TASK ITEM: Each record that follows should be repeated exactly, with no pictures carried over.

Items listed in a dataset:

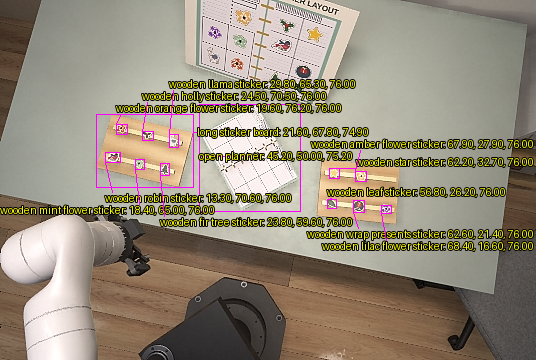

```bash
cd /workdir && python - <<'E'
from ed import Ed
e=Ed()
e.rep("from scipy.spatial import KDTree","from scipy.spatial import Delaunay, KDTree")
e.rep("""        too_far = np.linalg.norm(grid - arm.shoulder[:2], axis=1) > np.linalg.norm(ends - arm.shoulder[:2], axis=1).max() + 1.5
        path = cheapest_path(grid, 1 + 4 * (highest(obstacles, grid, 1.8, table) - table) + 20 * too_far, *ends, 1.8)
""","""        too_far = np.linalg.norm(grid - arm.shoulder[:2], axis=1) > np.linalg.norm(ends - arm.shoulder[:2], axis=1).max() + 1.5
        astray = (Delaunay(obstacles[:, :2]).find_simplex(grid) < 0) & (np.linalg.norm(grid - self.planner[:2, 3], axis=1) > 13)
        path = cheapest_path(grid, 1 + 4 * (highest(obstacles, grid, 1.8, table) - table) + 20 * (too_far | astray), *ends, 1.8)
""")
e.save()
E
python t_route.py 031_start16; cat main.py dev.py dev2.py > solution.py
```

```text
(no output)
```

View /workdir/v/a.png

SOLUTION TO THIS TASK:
```bash
cd /workdir && python - <<'E'
from ed import Ed
e=Ed()
e.rep("from scipy.spatial import KDTree","from scipy.spatial import Delaunay, KDTree")
e.rep("""        too_far = np.linalg.norm(grid - arm.shoulder[:2], axis=1) > np.linalg.norm(ends - arm.shoulder[:2], axis=1).max() + 1.5
        path = cheapest_path(grid, 1 + 4 * (highest(obstacles, grid, 1.8, table) - table) + 20 * too_far, *ends, 1.8)
""","""        too_far = np.linalg.norm(grid - arm.shoulder[:2], axis=1) > np.linalg.norm(ends - arm.shoulder[:2], axis=1).max() + 1.5
        astray = (Delaunay(obstacles[:, :2]).find_simplex(grid) < 0) & (np.linalg.norm(grid - self.planner[:2, 3], axis=1) > 13)
        path = cheapest_path(grid, 1 + 4 * (highest(obstacles, grid, 1.8, table) - table) + 20 * (too_far | astray), *ends, 1.8)
""")
e.save()
E
python t_route.py 031_start16; cat main.py dev.py dev2.py > solution.py
```

```text
(no output)
```

View /workdir/v/a.png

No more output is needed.